Crítica: De Repente Uma Família (Instant Family)
Vamos começar deixando logo claro que eu não tenho filhos e nem pretendo ter. Biológicos, pelo menos. São tantos os motivos dessa escolha – passando por questões sociais, ambientais e pessoais – que ocuparia 2/3 do texto caso eu fosse esmiuçar cada ponto. Além de não conseguir me visualizar fazendo esse investimento de tempo, emocional e financeiro, eu não acho que seria um bom pai considerando minha filosofia de vida e o mundo que nos cerca. Porém, também gostaria de deixar registrado a minha admiração por quem opta ter um descendente e até mesmo pelos que não optam e ainda assim são um grandes pais ou mães. E quando essa escolha é feita e envolve adoção eu fico mais maravilhado ainda.
E eis que, querendo bagunçar com o nosso emocional, a Paramount libera nos cinemas De Repente Uma Família, longa sobre um casal que disponibiliza sua casa como lar temporário para crianças cujos pais não podem cuidar delas. Estamos falando de Pete (Mark Wahlberg) e Ellie (Rose Byrne), que após estruturarem sua vida e estarem na casa dos 40 anos, começam a sentir a necessidade de se tornarem pais. Após alguns meandros que os fazem descartar a possibilidade de ter um filho consanguíneo, eles resolvem entrar para o processo de serem pais temporários, para, quem sabe, se tornarem adotivos.

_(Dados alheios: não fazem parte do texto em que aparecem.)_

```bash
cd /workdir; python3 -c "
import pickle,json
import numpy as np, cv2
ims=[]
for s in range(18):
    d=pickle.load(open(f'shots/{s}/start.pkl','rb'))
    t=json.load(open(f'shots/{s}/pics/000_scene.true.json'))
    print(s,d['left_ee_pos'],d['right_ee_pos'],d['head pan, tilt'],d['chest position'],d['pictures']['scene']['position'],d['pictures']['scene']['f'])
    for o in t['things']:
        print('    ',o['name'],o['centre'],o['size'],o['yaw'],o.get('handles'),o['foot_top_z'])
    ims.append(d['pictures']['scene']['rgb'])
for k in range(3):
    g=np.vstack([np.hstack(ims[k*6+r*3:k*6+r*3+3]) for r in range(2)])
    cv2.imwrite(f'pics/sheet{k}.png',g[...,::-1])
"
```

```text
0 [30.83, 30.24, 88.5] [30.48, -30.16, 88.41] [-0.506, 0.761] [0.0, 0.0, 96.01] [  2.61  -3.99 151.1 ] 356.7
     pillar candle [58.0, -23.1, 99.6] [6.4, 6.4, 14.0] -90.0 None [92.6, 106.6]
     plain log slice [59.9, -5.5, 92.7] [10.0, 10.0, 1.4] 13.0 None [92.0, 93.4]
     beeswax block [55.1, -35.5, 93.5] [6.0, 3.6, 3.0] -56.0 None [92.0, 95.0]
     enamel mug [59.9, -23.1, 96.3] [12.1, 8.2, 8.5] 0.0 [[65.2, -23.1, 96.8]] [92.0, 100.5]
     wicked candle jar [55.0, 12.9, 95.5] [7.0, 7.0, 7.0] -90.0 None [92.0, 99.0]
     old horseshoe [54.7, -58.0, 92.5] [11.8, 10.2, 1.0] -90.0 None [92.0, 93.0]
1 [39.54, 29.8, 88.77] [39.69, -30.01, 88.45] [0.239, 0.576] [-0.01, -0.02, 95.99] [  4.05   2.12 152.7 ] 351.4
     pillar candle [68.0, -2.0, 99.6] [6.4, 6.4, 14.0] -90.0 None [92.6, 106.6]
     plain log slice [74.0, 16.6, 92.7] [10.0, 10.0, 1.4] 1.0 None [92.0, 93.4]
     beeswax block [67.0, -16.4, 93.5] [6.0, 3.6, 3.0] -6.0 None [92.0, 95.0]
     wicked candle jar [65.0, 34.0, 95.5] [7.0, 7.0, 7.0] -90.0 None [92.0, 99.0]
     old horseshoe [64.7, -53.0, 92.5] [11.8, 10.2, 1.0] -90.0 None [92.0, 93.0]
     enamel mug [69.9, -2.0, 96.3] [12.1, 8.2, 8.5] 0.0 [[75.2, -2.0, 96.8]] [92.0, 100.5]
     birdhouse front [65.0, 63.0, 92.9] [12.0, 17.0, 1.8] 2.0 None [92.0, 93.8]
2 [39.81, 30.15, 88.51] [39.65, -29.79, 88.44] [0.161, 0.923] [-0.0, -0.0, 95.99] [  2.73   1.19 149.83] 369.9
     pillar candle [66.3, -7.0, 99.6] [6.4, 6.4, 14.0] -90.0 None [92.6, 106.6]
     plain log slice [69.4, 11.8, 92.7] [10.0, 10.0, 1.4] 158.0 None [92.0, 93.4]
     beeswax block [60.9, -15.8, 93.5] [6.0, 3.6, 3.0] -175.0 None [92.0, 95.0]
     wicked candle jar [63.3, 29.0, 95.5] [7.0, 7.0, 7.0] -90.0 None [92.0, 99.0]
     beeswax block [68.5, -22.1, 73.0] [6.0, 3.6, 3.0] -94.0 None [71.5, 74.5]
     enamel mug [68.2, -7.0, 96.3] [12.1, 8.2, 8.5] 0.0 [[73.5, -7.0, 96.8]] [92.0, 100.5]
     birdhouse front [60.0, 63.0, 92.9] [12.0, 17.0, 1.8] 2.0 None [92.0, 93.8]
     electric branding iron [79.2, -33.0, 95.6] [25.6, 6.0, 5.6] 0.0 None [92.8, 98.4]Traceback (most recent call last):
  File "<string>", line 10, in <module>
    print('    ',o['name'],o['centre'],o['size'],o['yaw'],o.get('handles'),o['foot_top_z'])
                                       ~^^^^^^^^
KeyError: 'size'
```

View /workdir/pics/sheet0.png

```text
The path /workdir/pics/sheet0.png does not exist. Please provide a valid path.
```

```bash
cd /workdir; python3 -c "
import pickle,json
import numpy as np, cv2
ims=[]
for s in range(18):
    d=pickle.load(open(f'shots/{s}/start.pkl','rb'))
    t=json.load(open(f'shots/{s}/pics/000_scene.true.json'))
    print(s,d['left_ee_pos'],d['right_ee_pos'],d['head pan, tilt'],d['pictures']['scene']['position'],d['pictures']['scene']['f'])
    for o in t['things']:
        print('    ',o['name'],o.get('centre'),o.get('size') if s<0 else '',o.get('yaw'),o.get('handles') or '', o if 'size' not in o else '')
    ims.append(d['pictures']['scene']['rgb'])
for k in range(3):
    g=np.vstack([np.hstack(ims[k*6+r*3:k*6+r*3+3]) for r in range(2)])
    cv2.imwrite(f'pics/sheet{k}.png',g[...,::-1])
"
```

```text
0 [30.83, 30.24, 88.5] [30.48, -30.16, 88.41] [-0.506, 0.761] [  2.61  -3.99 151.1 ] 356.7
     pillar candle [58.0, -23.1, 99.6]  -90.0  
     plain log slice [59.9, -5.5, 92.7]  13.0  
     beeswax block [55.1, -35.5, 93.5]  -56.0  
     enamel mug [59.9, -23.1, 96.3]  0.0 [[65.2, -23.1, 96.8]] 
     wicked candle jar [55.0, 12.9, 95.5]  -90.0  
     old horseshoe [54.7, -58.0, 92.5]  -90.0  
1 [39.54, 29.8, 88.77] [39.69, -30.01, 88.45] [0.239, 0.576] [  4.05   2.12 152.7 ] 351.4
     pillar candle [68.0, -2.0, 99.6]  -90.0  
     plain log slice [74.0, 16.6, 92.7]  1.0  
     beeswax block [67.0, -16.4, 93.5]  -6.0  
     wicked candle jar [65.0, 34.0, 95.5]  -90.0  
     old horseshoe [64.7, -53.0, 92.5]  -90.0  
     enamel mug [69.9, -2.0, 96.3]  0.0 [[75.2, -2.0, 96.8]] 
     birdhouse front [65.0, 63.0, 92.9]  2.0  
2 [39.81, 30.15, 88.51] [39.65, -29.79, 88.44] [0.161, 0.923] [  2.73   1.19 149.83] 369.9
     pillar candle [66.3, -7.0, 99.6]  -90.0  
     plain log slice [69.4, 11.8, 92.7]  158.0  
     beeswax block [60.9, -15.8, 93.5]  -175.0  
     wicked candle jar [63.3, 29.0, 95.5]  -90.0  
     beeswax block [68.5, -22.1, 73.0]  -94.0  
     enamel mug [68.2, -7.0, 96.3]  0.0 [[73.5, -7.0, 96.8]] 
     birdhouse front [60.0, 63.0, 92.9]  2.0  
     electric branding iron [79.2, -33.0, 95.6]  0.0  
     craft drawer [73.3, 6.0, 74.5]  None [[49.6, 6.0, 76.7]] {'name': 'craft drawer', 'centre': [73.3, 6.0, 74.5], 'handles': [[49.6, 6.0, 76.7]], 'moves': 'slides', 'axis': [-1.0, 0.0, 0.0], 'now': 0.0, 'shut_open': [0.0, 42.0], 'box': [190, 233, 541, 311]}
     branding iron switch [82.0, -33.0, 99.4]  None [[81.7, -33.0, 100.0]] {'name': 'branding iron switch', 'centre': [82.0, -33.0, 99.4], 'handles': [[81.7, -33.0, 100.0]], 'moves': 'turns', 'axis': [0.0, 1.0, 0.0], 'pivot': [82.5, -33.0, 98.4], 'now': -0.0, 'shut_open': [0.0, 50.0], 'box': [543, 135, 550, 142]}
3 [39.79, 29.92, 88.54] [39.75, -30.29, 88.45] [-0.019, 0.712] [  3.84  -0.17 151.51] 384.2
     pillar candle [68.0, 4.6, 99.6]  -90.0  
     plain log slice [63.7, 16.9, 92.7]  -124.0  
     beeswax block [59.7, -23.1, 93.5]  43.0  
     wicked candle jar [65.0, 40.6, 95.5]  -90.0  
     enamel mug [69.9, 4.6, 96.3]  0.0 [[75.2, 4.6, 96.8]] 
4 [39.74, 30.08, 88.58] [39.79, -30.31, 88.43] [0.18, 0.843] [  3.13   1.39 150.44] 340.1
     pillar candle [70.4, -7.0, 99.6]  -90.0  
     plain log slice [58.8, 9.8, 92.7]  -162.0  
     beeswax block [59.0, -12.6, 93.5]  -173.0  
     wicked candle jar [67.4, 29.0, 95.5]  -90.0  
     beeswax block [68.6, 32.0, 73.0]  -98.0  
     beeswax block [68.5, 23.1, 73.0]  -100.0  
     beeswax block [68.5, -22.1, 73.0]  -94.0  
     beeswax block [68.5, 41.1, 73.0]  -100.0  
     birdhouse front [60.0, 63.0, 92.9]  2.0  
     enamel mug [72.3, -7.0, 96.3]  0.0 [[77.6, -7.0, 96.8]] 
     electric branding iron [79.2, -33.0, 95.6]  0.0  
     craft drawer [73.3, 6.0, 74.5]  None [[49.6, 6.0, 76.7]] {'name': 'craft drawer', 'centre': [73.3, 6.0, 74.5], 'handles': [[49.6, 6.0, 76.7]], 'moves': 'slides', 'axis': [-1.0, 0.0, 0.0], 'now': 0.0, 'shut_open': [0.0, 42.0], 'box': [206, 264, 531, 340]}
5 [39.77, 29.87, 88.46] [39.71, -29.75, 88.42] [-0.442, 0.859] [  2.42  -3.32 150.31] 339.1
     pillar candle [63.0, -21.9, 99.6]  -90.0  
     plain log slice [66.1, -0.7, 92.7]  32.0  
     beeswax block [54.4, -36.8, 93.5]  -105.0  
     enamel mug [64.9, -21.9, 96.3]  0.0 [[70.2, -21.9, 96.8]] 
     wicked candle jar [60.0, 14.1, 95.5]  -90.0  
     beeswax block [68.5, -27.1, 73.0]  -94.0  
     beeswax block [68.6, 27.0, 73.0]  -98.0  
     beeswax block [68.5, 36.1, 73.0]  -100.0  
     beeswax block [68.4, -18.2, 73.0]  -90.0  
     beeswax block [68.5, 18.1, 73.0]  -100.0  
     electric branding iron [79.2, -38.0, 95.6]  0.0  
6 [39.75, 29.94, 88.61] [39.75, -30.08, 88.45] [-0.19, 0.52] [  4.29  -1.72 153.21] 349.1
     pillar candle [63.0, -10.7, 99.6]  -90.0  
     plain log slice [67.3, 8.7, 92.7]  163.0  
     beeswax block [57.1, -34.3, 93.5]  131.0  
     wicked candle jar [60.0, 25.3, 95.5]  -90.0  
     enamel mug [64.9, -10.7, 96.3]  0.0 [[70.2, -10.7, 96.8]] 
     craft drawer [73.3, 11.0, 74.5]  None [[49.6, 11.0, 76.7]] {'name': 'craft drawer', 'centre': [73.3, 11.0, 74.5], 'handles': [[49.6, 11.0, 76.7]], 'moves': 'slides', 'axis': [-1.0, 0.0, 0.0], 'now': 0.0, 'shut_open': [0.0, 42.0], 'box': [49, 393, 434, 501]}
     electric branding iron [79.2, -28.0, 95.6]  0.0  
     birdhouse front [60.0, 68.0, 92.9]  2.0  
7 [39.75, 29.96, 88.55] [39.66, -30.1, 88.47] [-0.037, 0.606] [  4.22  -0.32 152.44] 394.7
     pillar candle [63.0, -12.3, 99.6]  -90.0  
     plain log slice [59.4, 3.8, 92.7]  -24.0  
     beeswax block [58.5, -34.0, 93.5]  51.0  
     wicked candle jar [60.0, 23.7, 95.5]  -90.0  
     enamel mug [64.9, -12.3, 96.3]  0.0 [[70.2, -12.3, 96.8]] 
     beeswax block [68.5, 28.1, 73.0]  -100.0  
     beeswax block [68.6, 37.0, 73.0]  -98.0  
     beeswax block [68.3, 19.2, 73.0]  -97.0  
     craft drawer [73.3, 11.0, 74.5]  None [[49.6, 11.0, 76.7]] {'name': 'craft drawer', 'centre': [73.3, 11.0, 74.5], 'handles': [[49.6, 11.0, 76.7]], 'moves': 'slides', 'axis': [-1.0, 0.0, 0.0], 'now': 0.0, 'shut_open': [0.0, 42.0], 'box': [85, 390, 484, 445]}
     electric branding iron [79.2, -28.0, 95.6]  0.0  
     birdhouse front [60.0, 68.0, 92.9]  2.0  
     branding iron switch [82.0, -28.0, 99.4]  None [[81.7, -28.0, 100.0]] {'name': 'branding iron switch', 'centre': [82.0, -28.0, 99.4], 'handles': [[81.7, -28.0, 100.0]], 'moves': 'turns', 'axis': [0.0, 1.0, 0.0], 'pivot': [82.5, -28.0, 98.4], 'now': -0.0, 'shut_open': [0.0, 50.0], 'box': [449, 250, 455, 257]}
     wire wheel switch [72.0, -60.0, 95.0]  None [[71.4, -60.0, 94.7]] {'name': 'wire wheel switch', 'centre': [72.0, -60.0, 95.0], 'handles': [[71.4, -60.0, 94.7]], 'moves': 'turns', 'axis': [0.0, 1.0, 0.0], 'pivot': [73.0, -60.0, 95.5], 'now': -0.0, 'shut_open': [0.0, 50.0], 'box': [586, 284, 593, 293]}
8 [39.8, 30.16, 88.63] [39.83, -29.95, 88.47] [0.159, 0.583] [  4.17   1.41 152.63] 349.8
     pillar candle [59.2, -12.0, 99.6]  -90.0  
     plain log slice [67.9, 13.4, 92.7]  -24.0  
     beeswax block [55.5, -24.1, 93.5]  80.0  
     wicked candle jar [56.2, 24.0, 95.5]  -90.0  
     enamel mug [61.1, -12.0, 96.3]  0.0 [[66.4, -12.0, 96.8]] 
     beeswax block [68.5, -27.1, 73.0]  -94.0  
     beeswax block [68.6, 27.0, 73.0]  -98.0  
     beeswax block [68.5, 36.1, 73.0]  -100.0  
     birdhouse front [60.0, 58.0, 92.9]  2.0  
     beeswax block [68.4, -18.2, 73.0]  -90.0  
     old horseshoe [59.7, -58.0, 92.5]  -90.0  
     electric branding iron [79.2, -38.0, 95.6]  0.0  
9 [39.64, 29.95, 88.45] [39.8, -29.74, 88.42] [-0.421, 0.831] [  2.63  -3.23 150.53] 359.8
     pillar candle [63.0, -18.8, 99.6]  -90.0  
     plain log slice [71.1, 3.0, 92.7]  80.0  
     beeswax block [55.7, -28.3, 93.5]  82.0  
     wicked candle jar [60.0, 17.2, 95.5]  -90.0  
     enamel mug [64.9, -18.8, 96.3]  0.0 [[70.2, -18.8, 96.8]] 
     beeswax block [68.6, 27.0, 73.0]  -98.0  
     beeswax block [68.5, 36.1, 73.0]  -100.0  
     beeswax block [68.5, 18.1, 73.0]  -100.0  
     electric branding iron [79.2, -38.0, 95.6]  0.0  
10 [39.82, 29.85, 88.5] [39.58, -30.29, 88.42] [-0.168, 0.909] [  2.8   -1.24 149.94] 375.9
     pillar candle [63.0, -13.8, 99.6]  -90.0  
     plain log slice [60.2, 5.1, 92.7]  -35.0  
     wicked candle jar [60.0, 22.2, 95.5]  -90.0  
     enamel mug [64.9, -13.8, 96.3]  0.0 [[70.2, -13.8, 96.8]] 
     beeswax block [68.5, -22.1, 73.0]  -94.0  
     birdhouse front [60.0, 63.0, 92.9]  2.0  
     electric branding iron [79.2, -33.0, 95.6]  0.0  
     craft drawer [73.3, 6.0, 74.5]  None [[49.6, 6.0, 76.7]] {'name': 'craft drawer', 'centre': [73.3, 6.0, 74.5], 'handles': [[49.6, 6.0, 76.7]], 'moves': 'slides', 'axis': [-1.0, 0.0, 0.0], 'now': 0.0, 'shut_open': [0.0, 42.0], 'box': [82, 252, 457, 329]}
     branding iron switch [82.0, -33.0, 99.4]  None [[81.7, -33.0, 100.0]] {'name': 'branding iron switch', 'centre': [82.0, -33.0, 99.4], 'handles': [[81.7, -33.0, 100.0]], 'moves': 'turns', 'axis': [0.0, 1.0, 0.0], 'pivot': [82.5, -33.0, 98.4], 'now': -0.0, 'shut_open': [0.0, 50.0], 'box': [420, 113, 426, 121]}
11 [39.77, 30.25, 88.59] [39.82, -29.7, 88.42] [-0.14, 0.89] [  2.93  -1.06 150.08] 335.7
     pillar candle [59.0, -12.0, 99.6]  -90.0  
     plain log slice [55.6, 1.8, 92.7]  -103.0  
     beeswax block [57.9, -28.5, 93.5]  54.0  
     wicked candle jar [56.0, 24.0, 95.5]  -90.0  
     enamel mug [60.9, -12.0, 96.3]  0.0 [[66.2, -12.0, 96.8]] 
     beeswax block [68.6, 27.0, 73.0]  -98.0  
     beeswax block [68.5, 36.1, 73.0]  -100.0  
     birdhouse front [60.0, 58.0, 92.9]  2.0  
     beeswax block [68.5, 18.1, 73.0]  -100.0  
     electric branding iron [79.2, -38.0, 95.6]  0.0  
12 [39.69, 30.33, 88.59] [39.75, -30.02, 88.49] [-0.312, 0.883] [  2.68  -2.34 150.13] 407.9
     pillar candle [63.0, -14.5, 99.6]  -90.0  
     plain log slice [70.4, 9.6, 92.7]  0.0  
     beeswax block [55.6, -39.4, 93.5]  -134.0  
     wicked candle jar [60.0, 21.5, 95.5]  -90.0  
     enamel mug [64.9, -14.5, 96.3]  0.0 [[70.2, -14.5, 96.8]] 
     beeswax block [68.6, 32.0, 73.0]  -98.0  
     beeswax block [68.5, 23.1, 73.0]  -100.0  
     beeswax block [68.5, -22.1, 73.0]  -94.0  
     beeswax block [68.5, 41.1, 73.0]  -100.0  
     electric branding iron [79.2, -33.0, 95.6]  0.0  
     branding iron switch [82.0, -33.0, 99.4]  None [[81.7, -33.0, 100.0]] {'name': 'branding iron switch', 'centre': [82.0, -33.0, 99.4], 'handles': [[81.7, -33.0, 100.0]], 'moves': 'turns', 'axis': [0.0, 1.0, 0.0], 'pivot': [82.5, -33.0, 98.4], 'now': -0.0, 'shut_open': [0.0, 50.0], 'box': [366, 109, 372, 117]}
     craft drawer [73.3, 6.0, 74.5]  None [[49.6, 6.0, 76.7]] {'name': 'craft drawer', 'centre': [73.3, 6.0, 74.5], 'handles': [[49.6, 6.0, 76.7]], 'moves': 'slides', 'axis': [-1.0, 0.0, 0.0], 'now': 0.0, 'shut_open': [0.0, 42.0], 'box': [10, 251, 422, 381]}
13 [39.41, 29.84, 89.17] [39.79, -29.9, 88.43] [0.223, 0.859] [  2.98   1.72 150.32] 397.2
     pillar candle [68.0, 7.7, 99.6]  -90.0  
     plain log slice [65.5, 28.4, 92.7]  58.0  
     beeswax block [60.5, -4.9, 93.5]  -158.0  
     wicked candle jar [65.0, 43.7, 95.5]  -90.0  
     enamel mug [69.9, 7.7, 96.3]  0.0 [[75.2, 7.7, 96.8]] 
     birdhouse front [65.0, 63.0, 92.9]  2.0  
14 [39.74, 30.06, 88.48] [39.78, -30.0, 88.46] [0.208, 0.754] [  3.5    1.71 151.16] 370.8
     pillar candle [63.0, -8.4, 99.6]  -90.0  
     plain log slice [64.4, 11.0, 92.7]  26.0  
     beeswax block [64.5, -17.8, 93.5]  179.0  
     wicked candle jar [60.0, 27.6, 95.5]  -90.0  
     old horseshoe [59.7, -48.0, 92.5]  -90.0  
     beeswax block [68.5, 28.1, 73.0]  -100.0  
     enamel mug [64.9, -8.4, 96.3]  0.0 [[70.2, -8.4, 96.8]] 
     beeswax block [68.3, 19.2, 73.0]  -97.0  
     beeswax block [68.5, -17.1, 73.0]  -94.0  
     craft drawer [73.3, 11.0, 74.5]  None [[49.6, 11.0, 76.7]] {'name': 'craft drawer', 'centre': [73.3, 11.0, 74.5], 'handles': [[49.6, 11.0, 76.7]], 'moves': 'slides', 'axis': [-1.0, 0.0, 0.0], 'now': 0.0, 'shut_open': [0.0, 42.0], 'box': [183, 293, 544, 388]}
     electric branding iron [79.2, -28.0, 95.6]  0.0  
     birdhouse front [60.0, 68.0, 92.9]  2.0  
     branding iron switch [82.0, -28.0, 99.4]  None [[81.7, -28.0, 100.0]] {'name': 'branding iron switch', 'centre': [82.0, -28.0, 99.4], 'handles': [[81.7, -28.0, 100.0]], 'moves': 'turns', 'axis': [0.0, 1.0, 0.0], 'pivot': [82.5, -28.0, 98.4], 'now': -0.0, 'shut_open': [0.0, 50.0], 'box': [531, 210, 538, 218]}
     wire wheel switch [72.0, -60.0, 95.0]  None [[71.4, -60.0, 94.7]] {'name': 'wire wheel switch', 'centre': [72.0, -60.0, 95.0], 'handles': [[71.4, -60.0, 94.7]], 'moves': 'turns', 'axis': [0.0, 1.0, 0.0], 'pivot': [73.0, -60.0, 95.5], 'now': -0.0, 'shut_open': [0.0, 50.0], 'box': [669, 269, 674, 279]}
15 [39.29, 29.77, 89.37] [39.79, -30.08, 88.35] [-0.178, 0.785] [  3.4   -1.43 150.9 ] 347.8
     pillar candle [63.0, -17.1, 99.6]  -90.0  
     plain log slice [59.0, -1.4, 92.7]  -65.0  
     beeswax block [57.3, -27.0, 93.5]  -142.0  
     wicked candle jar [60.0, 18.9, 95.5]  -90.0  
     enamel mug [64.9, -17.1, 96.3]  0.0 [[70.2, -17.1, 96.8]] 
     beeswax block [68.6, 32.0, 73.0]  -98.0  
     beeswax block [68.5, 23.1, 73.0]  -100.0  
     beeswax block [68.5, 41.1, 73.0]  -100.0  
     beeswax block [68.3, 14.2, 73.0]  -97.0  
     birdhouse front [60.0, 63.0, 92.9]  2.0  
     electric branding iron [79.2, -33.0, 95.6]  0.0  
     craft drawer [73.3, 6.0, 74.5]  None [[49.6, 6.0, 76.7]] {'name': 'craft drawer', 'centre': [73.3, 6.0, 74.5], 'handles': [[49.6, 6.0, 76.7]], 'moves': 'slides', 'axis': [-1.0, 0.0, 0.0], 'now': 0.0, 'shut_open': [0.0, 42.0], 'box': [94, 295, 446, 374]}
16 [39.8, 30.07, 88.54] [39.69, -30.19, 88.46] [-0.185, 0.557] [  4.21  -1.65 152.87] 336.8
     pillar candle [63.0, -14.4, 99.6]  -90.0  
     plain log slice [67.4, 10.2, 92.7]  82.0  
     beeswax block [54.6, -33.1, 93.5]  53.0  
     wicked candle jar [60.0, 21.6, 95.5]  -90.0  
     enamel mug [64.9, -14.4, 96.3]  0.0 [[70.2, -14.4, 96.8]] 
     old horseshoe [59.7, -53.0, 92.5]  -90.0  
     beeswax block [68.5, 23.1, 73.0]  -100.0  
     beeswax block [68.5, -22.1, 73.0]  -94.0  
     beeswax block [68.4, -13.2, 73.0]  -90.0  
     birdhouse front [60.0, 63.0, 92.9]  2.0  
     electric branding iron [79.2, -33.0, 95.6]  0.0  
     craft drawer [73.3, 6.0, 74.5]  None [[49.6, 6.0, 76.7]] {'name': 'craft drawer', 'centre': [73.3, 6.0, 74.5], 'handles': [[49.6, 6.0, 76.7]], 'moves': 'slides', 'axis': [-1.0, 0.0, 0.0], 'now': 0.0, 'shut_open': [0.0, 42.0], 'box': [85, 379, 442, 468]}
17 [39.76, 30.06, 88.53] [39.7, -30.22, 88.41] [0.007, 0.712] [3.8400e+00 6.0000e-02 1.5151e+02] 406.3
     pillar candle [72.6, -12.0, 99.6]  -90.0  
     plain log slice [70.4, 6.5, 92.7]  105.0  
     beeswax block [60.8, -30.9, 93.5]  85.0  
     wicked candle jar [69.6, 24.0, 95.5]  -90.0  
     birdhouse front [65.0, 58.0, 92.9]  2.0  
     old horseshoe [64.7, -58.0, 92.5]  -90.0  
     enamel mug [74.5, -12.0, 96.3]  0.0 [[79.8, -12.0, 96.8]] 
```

De Repente Uma Família toca num ponto muito sensível dessa relação que pode ser muito conturbada. Há uma série de questões psicológicas envolvidas que, num filme essencialmente de comédia, ficaram de fora ou foram trabalhadas de forma muito superficial ou não encontraram tempo apropriado na obra. Embora a película até tentasse, é muito difícil fazer uma comédia com temas como o abuso infantil, crianças rejeitadas, pais passando por dificuldades, crack babies (bebês que nascem de mães viciadas), pessoas que se aproveitam do dinheiro do governo para cuidar dessas crianças e o reflexo de decisões em seres que dependem exclusivamente de você, sem quebrar o ritmo e o tom do longa. Eu não consigo rir com piadas sobre grandes testículos depilados enquanto estamos à procura de um pedófilo.
E para piorar, os “bons momentos” entre os pais adotivos nas reuniões de apoio com as assistentes sociais são recheados de falas constrangedoras que mais pareciam um comercial para promover a adoção do que um longa metragem retratando de forma mais “suave” essa empreitada. Isso sem contar no mal que o trailer causou – e que eu vi umas 10 vezes na exibição de outros filmes – ao mostrar os momentos mais engraçados, deixando para a surpresa apenas os momentos sem muita inspiração do roteiro.
Apesar de desconhecer o processo de designação de crianças e adolescentes para lares temporários, tanto no Brasil quanto nos EUA, tive a impressão que o sistema americano é extremamente cruel, fazendo parecer que os meninos são mais produtos a serem escolhidos do que seres a serem acolhidos. São eventos tão inacreditáveis que até mesmo a obra tira um sarro em uma das poucas cenas de sucesso que eu desconhecia. E essa é a linha durante todo filme: apresentar piadinhas um tanto sem graça, levantar questões significativas sobre adoção, enaltecer quem a pratica e criticar o processo, que parece mais um moedor de gente, praticado pelo governo americano.
Quando eu comparo De Repente Uma Família com o arco de Randall Pearson da FABULOSA série “This Is Us” (presente em nosso Garimpo Especial: 10 Séries Que Passaram Despercebidas Em 2017), que foi adotado e que passa a disponibilizar sua casa como lar temporário em circunstâncias bem parecidas, vejo o abismo no tratamento do assunto. Mesmo considerando que “This Is Us” tinha infinitamente mais tempo para desenvolver a questão, a sensibilidade usada em todas as interações entre os envolvidos me fez rir e chorar muito mais e me fez refletir mais profundamente sobre esse ato tão belo que é se dedicar de corpo e alma aos filhos, biológicos ou não, do que o filme em questão.